If you find this work useful in your research, please cite all papers:

@inproceedings{groueix2018,
          title={{AtlasNet: A Papier-M\^ach\'e Approach to Learning 3D Surface Generation}},
          author={Groueix, Thibault and Fisher, Matthew and Kim, Vladimir G. and Russell, Bryan and Aubry, Mathieu},
          booktitle={Proceedings IEEE Conf. on Computer Vision and Pattern Recognition (CVPR)},
          year={2018}
        }
@article{Tat2018,
  author    = {Maxim Tatarchenko* and Jaesik Park* and Vladlen Koltun and Qian-Yi Zhou.},
  title     = {Tangent Convolutions for Dense Prediction in {3D}},
  journal   = {CVPR},
  year      = {2018},
}
@article{Zhou2018,
  author    = {Qian-Yi Zhou and Jaesik Park and Vladlen Koltun},
  title     = {{Open3D}: {A} Modern Library for {3D} Data Processing},
  journal   = {arXiv:1801.09847},
  year      = {2018},
}

This implementation uses Pytorch.

## Download the repository
git clone https://github.com/ThibaultGROUEIX/AtlasNet.git
cd AtlasNet
## Create python env with relevant packages
conda create --name pytorch-atlasnet python=3.7
source activate pytorch-atlasnet
pip install pandas visdom
# Install PyTorch as directed:
# https://pytorch.org/get-started/locally/?source=Google&medium=PaidSearch&utm_campaign=1712418477&utm_adgroup=66821158477&utm_keyword=%2Binstalling%20%2Bpytorch&utm_offering=AI&utm_Product=PYTorch&gclid=Cj0KCQjw5MLrBRClARIsAPG0WGwp-txrGdm03ajH11PmA_yzO-3KdxmFpal62fq5xajWiM6RETcL0l4aAg3NEALw_wcB
# you're done ! Congrats :)

cd data; ./download_data.sh; cd ..

We used the ShapeNet dataset for 3D models, and rendered views from 3D-R2N2:

When using the provided data make sure to respect the shapenet license.

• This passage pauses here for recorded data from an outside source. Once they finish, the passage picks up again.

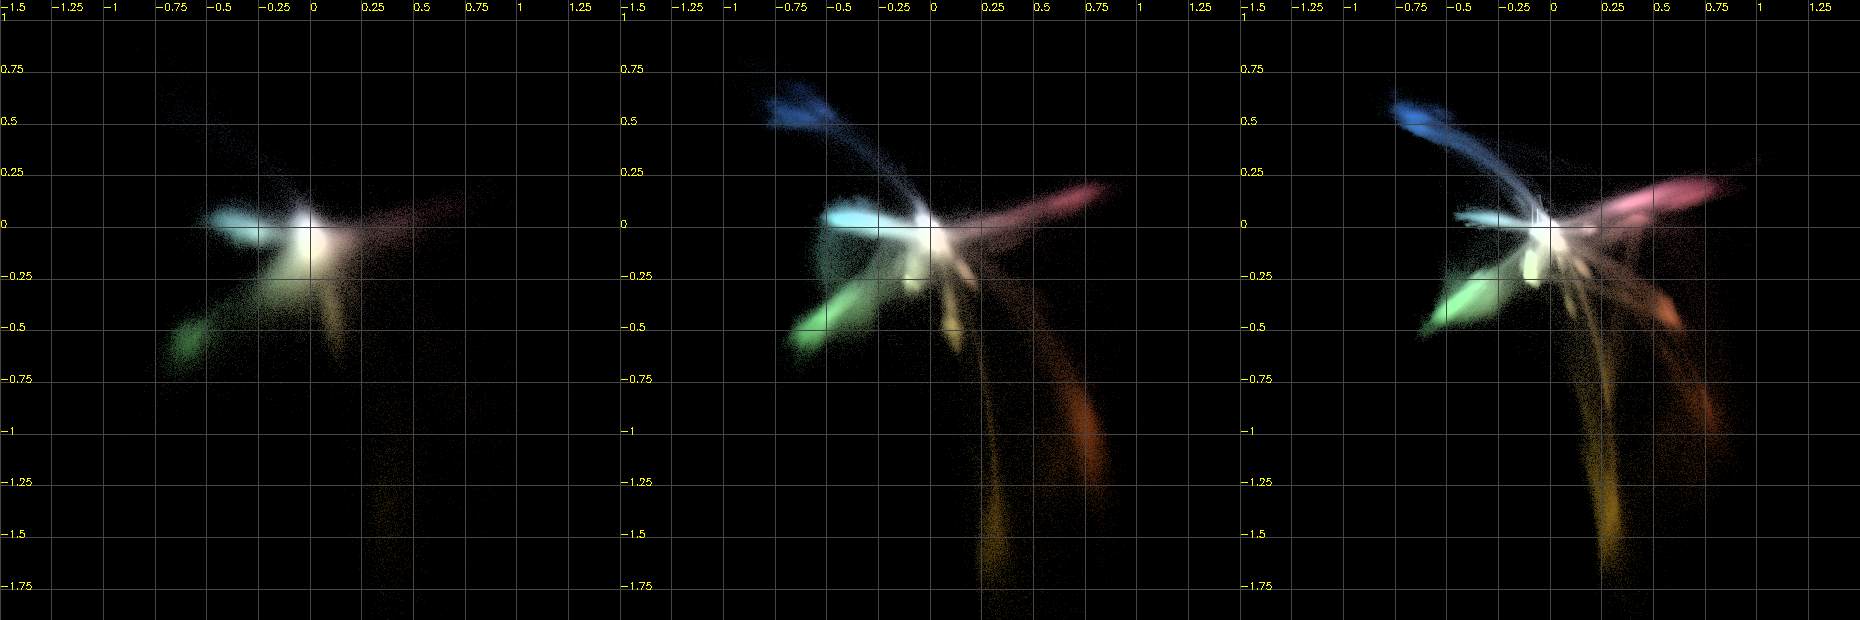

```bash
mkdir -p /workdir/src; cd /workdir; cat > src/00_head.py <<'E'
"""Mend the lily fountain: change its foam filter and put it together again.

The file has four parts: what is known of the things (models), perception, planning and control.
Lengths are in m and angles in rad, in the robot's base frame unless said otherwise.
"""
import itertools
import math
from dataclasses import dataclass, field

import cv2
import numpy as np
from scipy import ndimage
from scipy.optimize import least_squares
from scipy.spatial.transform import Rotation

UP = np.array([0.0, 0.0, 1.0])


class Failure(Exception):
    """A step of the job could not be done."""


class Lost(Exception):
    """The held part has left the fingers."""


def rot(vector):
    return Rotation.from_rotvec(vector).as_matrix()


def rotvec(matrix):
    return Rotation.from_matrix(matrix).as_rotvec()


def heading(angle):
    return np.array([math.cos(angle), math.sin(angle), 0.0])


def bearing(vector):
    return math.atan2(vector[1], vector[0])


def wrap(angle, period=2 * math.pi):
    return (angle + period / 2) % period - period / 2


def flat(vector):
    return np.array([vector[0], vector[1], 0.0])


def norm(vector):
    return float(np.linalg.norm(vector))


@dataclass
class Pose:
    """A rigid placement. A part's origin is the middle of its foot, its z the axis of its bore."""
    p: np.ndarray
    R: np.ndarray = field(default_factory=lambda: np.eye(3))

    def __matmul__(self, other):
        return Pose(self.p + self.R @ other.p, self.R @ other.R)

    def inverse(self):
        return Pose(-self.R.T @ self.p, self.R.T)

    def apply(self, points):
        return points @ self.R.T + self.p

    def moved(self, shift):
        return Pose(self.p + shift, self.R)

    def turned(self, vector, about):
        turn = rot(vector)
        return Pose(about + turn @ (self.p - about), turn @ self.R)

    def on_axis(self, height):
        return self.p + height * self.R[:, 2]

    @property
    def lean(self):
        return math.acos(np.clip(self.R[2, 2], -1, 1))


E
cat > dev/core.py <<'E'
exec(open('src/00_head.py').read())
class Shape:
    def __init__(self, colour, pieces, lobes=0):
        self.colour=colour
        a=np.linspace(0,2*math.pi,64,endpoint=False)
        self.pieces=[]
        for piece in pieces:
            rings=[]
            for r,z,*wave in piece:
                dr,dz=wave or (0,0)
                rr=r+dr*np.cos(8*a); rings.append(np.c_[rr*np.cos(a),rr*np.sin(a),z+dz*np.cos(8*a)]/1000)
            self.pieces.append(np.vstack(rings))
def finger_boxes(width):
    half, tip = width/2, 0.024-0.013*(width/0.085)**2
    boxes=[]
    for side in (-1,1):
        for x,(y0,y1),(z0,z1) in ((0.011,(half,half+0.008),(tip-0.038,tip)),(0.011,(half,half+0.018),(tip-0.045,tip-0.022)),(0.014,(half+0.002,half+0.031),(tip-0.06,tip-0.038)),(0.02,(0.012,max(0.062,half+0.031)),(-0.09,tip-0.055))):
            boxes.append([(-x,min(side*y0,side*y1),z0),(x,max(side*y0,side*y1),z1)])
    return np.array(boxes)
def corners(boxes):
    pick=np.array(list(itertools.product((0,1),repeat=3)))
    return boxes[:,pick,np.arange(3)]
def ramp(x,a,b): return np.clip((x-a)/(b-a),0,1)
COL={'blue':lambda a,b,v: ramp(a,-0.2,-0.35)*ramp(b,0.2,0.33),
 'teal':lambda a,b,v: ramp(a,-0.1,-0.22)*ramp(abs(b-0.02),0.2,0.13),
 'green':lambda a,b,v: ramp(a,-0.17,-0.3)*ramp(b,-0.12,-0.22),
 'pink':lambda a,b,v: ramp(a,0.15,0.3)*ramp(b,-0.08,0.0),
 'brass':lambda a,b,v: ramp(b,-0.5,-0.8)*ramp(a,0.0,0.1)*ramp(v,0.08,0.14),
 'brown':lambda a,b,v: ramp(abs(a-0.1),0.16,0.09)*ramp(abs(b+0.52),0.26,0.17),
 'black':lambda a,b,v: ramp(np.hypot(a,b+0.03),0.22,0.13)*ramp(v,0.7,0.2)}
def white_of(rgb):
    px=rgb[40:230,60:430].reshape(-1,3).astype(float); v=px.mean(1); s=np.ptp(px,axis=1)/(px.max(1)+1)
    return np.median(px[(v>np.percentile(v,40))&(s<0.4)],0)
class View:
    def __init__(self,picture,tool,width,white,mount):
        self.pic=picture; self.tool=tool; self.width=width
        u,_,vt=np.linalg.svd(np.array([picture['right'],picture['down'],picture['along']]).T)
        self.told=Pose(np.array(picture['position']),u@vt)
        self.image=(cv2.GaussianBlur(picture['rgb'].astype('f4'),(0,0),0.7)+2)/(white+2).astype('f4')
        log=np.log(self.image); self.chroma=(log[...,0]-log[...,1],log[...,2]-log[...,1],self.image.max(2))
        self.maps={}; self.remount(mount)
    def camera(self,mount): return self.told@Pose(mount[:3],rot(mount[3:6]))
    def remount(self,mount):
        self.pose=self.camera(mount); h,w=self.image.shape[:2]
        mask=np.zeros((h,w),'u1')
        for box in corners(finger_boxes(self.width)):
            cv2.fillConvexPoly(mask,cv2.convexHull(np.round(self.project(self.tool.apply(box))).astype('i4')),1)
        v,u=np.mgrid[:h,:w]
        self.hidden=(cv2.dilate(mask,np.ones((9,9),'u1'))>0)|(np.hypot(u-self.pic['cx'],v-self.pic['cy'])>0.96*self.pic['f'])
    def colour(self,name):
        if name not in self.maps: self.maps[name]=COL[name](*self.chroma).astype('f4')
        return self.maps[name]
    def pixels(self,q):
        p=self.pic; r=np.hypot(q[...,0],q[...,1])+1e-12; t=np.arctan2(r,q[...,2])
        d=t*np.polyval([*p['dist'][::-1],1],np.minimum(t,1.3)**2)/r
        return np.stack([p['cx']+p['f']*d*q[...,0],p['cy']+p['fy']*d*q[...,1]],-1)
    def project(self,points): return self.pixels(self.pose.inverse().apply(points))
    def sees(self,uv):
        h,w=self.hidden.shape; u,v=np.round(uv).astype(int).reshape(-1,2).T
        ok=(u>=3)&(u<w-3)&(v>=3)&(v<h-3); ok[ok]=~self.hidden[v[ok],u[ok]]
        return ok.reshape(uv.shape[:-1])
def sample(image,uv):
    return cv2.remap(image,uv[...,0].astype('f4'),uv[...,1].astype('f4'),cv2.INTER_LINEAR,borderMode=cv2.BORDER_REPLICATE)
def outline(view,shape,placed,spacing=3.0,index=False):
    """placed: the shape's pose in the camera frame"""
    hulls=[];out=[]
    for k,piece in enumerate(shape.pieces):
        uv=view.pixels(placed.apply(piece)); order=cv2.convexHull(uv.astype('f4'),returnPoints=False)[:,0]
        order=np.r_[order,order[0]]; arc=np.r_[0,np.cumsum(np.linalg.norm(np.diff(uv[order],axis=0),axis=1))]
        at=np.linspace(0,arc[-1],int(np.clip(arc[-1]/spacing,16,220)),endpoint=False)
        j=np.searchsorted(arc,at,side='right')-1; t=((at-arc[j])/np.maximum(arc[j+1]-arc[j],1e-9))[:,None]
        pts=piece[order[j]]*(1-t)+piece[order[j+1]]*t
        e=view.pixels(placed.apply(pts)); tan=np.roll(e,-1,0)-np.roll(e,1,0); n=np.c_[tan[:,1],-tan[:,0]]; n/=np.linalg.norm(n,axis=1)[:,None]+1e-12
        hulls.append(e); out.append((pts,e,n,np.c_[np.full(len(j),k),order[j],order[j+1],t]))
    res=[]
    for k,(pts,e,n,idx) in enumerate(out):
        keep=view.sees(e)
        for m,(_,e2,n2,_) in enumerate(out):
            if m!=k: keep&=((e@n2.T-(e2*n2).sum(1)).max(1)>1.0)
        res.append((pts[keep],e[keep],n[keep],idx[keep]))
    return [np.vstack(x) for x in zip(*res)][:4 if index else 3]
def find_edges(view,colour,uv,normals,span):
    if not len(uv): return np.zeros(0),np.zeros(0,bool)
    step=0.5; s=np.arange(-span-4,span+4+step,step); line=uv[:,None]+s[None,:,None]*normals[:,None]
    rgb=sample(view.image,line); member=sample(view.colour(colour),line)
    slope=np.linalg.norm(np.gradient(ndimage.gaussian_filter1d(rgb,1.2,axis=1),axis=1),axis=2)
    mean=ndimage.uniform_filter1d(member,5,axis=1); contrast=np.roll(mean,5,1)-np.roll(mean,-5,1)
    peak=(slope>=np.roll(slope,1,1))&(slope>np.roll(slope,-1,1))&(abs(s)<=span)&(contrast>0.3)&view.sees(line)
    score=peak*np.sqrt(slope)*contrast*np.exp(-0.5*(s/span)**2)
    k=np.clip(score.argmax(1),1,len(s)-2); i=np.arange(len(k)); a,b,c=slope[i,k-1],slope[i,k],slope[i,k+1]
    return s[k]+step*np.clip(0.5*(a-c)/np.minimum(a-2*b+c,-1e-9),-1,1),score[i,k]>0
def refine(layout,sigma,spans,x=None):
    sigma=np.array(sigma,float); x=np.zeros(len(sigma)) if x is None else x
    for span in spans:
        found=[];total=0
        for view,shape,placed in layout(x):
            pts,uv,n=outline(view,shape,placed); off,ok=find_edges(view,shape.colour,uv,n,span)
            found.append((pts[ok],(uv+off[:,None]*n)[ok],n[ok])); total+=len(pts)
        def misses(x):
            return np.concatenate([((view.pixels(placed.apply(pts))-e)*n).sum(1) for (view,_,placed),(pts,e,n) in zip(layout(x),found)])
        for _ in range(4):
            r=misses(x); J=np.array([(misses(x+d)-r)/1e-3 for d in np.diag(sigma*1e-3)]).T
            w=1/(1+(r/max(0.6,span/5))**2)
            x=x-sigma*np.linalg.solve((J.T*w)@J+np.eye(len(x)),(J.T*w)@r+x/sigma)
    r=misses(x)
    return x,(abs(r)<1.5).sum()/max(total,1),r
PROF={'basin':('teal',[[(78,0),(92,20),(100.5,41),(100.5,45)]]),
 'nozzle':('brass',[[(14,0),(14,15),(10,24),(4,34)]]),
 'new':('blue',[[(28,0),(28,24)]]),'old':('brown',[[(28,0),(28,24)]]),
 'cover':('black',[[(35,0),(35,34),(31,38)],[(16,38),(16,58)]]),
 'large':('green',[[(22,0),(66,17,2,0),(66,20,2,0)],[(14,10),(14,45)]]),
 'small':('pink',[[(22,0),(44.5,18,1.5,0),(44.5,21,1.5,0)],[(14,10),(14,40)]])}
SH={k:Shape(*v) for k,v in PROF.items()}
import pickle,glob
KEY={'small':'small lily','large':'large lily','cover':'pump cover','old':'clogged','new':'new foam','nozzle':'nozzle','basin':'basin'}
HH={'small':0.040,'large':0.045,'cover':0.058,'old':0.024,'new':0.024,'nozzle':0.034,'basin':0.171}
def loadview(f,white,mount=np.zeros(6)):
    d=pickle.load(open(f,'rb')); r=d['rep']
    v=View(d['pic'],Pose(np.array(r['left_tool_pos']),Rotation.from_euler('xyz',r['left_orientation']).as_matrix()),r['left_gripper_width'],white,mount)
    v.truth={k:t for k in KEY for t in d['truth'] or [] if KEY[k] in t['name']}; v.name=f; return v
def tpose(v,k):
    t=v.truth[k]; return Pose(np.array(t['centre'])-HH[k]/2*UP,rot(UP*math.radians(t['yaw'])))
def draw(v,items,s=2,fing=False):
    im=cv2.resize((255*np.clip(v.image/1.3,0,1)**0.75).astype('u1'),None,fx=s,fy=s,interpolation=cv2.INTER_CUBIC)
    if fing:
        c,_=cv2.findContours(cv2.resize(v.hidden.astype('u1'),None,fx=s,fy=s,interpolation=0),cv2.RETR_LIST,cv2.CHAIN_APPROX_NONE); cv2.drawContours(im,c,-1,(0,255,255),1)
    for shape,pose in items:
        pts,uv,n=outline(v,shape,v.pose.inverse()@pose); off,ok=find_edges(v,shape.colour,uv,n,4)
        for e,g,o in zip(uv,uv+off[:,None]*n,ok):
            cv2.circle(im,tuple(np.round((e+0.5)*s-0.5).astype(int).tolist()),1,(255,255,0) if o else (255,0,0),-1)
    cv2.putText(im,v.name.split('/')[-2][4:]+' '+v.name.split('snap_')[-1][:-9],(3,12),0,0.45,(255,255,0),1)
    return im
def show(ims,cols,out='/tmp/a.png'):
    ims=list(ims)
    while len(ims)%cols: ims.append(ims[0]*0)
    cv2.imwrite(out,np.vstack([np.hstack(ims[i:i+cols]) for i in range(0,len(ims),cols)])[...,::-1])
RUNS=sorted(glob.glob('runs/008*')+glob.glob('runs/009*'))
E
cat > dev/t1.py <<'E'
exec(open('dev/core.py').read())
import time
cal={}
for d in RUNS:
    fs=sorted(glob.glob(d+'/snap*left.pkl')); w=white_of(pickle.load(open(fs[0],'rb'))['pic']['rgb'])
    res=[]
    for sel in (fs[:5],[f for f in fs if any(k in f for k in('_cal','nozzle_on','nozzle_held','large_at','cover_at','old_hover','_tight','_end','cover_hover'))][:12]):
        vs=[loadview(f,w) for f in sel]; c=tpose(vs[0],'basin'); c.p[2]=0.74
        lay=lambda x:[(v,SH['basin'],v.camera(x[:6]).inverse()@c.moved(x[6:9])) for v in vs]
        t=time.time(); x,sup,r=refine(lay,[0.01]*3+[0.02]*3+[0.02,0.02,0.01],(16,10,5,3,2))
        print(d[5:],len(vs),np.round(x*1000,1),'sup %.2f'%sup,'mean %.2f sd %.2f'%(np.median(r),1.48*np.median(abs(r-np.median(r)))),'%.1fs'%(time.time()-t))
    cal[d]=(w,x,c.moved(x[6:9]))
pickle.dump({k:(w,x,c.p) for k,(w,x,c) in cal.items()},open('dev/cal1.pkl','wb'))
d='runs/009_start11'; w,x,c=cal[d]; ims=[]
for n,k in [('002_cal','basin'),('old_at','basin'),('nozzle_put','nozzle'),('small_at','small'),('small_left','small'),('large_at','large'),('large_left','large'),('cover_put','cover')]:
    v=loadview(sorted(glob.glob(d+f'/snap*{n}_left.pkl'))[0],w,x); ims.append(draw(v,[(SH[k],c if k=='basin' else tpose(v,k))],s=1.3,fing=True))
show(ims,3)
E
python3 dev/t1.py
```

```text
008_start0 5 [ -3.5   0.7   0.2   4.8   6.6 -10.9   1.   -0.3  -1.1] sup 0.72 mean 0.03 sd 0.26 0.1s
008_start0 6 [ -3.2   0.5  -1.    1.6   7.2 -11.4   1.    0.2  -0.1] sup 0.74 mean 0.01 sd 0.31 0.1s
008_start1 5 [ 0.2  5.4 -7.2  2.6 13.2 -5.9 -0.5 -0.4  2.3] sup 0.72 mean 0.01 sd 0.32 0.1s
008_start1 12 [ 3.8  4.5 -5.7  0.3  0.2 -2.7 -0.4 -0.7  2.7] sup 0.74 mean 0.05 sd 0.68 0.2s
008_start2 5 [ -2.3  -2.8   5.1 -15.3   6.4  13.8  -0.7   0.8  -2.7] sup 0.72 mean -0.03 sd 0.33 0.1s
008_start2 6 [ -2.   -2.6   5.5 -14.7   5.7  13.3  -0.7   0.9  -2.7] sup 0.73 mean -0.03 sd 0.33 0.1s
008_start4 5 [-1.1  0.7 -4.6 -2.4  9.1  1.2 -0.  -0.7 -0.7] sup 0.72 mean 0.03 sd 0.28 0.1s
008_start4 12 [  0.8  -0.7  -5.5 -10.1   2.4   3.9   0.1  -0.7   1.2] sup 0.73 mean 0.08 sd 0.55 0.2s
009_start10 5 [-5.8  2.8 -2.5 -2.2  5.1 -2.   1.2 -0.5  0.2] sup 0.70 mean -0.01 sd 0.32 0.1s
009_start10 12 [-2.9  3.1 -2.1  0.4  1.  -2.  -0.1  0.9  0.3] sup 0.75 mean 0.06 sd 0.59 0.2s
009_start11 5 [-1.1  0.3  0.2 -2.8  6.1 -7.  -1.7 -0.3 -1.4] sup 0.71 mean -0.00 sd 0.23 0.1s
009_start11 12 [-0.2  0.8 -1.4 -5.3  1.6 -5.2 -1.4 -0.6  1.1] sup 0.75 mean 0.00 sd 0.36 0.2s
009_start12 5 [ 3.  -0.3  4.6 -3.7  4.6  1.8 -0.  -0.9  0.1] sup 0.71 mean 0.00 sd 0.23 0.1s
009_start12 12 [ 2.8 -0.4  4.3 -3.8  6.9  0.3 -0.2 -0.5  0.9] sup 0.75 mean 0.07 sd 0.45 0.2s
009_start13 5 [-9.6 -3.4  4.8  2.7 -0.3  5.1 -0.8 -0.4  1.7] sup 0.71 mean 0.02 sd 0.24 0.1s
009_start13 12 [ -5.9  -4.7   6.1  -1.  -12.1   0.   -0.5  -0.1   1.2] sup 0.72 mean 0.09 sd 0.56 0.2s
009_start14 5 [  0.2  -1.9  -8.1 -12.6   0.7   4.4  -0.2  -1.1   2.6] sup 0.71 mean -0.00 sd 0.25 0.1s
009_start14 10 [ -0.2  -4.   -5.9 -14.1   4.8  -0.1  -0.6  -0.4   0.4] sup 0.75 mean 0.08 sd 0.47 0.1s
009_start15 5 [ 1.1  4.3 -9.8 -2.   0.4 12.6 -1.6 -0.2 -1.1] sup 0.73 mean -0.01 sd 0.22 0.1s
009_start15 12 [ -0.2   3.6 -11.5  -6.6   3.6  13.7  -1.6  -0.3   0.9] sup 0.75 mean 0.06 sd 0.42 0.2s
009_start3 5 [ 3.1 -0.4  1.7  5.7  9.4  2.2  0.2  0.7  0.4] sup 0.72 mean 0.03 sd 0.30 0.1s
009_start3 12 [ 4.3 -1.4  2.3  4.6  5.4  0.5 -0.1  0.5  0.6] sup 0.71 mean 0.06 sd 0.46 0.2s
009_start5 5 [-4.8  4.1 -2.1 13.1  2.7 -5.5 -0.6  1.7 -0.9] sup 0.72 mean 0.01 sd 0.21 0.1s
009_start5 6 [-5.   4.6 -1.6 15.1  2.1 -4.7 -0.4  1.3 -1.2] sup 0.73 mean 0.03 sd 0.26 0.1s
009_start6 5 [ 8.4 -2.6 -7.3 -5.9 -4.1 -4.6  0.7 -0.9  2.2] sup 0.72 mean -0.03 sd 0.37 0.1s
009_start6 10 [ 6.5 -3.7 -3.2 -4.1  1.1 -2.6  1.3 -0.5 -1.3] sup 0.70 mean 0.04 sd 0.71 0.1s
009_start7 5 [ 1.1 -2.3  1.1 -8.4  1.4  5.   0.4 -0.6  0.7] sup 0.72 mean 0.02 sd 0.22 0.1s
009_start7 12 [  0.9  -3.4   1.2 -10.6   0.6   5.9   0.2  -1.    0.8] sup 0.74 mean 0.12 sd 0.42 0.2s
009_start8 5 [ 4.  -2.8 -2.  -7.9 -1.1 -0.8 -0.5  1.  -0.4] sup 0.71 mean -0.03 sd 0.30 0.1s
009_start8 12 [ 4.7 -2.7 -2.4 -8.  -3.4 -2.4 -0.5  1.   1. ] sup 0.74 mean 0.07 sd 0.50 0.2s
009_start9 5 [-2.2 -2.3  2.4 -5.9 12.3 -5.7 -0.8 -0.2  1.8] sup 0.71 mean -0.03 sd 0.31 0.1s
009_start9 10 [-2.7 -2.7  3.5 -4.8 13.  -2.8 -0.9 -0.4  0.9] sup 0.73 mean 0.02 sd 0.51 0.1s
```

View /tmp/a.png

• The point clouds from ShapeNet, with normals go in data/customShapeNet
• The corresponding normalized mesh (for the metro distance) go in data/ShapeNetCorev2Normalized
• the rendered views go in data/ShapeNetRendering

The trained models and some corresponding results are also available online :

• The trained_models go in trained_models/

In case you need the results of ICP on PointSetGen output :

• ICP on PSG

Using the custom chamfer distance will divide memory usage by 2 and will be a bit faster. Use it if you're short on memory especially when training models for Single View reconstruction.

source activate pytorch-atlasnet
cd ./extension
python setup.py install

• First launch a visdom server :

python -m visdom.server -p 8888

• Launch the training. Check out all the options in ./training/train_AE_AtlasNet.py .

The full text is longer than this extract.